Retail Therapy is Real
By Amanda Tonoli
In times of high stress rather than turning to talking about my feelings or doing something productive like starting a new project, I — like many other people of this generation — shop.
People who shop to relieve themselves of whatever worries and stresses they have going on in their lives have even coined the name “retail therapy.” Is this a real form of therapy though? Does it have actual psychological value?
In “Is Retail Therapy for Real? 5 Ways Shopping is Actually Good for You,” published in TIME in April 2013, Kit Yarrow discusses the topic of retail therapy — which more than half of Americans admit to participating in.
“Studies show that our unconscious mind continues to work out problems while we’re engaged in a different activity, provided we don’t switch over into tricky multi-tasking — juggling several things at once and not focusing on anything deeply,” Yarrow said.
Often all we need is a little getaway from reality, a distraction even — whether we find that distraction on a palm-tree-laced beach or a shopping complex in Ohio is immaterial.
“Psychologists have found that people tend to shop the most leading up to big life transitions,” Simple.

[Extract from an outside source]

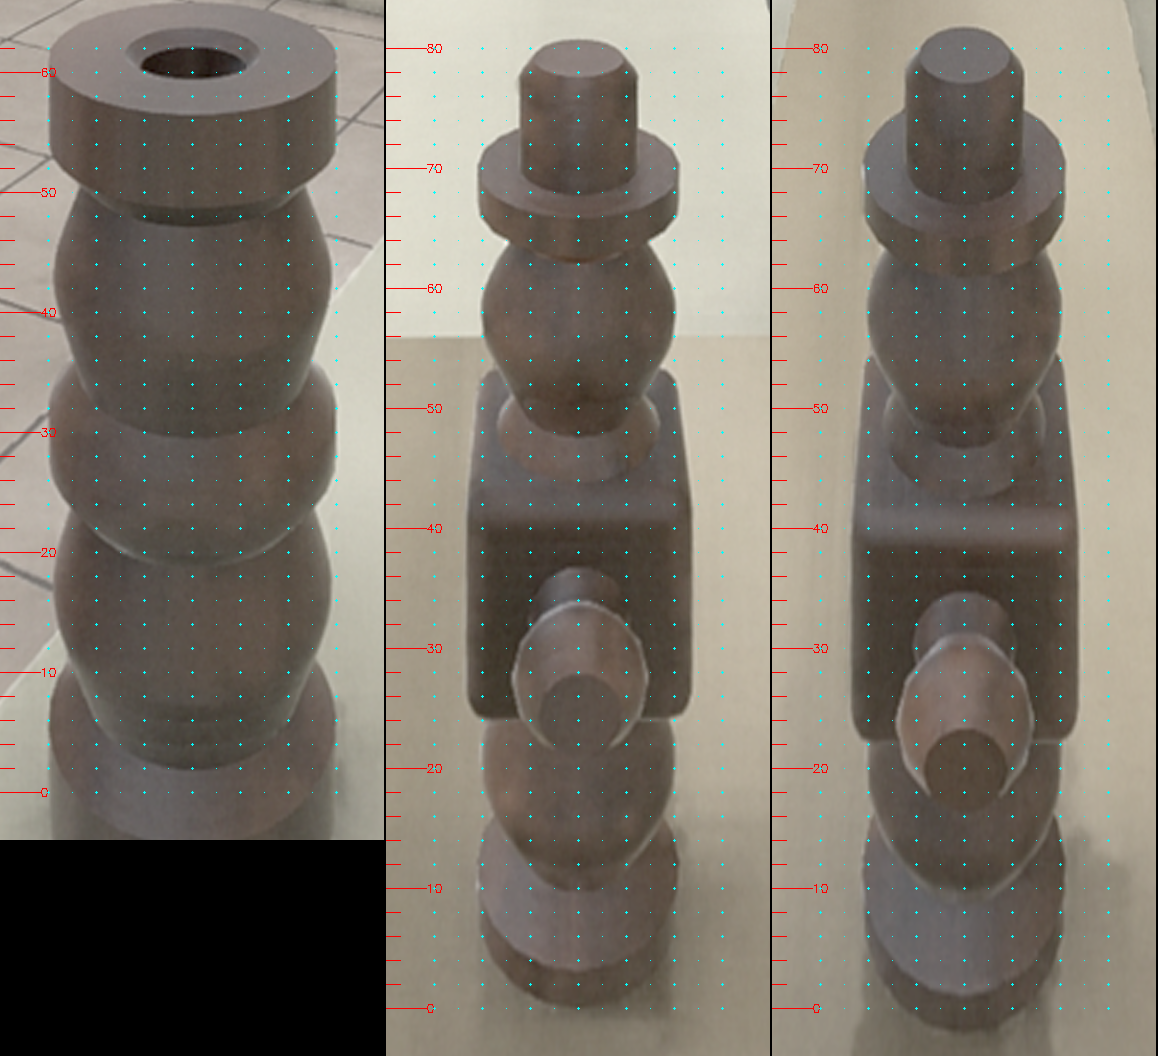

Thrifty. Living. — a personal finance website — said in “Can Shopping Help Anxiety? The Psychology Behind Retail Therapy,” published in The Huffington Post. “For example, Americans shop the most during their lifetime prior to getting married and having a child.”
Shopping asserts more control over some type of situation, the article continued, easing potential or already onset anxiety.
Shopping doesn’t even necessarily have to be done in person to serve as a diversion.
“Online shopping is increasingly mentioned as a type of mini mental vacation,” Yarrow said. “It’s a relatively mindless, relaxing activity, and since many times the browsing session ends without anything being purchased, it’s often harmless as well.”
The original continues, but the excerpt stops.